On African mobile phones (most of which are cell phones, not necessarily connected to the internet), prevention campaigns are also working quite well. Whether for epidemics such as Ebola in 2013, for the current coronavirus, or for diseases such as AIDS, which is still very prevalent in Africa, public authorities are launching SMS campaigns to raise awareness and try to slow down the spread of these contagious diseases.

Prevention is all the more important since the real scourge – which is more invisible – for these developing countries is actually non-communicable diseases such as diabetes or other cardiovascular problems. These account for more than 70% of deaths worldwide, two-thirds of them in low and middle-income countries. Since 2014, the Government of Senegal has been implementing the mDiabetes and mRamadan programme, a diabetes prevention campaign launched during the Ramadan period, which includes an important digital component, by sending SMS text messages.

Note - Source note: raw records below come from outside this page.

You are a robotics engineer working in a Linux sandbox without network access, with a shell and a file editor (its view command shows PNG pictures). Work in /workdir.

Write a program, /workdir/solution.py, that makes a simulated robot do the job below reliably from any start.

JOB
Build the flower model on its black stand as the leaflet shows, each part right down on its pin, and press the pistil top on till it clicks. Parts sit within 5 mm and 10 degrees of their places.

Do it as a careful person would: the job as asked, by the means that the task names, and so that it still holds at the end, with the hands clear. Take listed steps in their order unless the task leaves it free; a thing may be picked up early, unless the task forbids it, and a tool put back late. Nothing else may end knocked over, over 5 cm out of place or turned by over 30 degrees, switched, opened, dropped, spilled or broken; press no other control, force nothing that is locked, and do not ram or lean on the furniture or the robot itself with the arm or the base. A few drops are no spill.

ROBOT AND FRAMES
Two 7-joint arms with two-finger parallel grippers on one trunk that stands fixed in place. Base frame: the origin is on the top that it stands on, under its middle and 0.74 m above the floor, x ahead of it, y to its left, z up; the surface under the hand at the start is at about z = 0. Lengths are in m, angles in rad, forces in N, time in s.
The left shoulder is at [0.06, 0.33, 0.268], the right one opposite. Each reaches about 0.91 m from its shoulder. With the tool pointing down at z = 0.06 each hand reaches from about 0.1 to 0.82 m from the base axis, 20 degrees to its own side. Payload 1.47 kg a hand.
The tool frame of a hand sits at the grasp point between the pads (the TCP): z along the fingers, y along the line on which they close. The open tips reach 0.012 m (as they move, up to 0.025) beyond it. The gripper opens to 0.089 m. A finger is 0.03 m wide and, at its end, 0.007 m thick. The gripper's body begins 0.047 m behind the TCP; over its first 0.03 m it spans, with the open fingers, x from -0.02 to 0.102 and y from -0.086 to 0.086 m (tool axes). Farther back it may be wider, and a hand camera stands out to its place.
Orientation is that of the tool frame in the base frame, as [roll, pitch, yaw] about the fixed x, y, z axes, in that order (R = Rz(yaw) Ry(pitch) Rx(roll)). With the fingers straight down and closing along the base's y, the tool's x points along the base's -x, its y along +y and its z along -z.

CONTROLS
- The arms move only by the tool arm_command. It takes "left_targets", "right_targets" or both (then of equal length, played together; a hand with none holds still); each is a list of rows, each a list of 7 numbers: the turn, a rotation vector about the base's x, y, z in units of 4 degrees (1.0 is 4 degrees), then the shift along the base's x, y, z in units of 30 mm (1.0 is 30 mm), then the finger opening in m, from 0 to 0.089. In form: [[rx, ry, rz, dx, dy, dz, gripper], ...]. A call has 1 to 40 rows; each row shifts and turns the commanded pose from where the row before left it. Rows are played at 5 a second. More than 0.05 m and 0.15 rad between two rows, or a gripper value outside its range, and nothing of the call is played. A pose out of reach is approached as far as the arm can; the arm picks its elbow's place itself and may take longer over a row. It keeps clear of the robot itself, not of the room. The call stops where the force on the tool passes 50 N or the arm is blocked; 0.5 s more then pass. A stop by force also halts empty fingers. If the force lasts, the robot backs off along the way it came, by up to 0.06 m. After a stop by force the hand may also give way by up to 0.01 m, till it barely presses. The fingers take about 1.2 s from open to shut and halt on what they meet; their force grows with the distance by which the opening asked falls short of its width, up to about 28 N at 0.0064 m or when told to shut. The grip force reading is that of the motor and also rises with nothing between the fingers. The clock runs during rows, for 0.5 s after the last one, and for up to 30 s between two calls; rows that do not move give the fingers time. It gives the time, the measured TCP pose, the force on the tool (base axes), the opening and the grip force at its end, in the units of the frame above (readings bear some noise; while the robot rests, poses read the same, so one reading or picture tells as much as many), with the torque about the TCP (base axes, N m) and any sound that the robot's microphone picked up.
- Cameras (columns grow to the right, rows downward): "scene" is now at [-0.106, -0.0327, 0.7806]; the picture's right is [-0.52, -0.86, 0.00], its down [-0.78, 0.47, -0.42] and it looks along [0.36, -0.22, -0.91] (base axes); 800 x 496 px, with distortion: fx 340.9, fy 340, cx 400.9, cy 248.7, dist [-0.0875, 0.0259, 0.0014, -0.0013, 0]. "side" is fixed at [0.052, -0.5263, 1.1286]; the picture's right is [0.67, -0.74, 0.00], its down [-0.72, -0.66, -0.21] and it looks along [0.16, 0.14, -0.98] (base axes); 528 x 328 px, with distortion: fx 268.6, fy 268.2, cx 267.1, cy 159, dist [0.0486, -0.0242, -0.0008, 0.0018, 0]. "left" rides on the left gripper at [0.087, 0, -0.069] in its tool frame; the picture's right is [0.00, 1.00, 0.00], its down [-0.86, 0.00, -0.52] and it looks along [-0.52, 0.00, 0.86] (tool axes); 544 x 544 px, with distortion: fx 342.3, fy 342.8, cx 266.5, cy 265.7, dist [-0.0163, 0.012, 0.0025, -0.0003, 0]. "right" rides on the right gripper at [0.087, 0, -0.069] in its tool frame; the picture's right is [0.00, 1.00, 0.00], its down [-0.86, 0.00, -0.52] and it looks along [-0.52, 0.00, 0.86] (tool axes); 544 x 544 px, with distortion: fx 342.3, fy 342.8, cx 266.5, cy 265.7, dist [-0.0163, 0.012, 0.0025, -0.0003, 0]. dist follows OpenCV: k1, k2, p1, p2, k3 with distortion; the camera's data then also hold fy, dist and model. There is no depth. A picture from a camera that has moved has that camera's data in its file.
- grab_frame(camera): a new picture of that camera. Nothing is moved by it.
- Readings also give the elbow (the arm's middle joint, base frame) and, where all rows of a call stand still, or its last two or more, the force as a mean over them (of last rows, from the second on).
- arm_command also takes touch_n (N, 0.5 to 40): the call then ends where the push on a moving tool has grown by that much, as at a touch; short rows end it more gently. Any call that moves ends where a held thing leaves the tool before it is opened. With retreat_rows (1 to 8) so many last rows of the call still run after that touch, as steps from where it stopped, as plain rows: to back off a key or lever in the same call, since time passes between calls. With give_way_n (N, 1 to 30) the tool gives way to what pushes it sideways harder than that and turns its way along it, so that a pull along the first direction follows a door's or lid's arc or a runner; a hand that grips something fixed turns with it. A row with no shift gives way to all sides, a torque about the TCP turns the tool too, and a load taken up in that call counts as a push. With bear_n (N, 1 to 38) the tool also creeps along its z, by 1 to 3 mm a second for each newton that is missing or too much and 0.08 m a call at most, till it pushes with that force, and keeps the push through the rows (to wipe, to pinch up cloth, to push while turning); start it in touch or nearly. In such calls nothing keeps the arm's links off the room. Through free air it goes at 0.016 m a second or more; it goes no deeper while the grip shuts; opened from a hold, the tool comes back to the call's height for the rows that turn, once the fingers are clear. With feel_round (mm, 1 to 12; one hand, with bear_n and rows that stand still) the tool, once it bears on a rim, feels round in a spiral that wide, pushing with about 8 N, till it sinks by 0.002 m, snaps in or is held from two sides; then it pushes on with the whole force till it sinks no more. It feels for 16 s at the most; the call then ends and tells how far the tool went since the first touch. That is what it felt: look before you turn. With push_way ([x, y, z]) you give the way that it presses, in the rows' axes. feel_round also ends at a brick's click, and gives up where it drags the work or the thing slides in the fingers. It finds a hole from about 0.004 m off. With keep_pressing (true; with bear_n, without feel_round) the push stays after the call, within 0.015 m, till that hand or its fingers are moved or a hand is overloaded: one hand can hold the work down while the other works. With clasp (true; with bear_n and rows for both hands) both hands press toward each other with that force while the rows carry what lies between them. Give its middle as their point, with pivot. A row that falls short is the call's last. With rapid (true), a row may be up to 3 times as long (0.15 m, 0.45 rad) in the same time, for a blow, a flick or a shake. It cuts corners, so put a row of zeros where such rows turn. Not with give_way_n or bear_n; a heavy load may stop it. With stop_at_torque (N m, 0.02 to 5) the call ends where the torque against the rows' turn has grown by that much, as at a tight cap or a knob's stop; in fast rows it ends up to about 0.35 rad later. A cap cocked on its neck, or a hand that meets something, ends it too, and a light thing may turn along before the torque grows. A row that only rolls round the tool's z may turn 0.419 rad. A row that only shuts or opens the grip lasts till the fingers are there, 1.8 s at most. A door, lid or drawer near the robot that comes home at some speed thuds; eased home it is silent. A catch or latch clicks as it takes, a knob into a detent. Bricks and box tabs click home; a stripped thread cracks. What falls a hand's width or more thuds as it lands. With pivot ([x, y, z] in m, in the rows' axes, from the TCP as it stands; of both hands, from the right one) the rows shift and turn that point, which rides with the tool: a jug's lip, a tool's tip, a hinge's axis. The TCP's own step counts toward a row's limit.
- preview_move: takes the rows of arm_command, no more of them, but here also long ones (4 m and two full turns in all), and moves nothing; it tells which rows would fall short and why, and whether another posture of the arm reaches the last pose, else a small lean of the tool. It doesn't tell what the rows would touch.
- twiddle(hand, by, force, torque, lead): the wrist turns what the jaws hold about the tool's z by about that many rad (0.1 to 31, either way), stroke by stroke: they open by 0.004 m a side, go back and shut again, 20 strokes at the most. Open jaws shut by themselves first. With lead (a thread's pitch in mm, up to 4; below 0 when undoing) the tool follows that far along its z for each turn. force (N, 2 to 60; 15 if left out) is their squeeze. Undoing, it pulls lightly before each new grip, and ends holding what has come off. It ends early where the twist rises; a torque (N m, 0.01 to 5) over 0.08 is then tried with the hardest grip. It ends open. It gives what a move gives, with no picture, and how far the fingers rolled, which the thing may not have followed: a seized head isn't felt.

Digital health, in all its forms, from the most frugal to the most technologically advanced, represents an unprecedented opportunity for the African continent, most of whose countries are still experiencing great difficulty in the area of access to health, due to a lack of human and financial resources. Foreign companies such as Zipline have decided to set up in such countries, taking advantage of less strict regulation than in Europe or the United States. Yet, today, it is these more frugal solutions that have the greatest impact, since they are both more accessible and easier to implement.

Initiatives are emerging on all sides, from startups inventing new technologies to promote better access to healthcare, detect diseases, or easily reach a doctor. But the challenge now lies in mutualizing all these solutions and bringing them to the national level. To this end, the report of the working group of the 2017 United Nations Ad Hoc Commission on Sustainable Development urges governments to make a real commitment, particularly by bringing together ministries of telecommunications and health, in order to create coherent networks and have an impact beyond simple “test” areas for pilot projects. This is what Rwanda, a true example for the continent but also for Western countries, has undertaken since the implementation of its first “e-health” strategy in 2006, and which today enables the country to have a structured and efficient digital health system.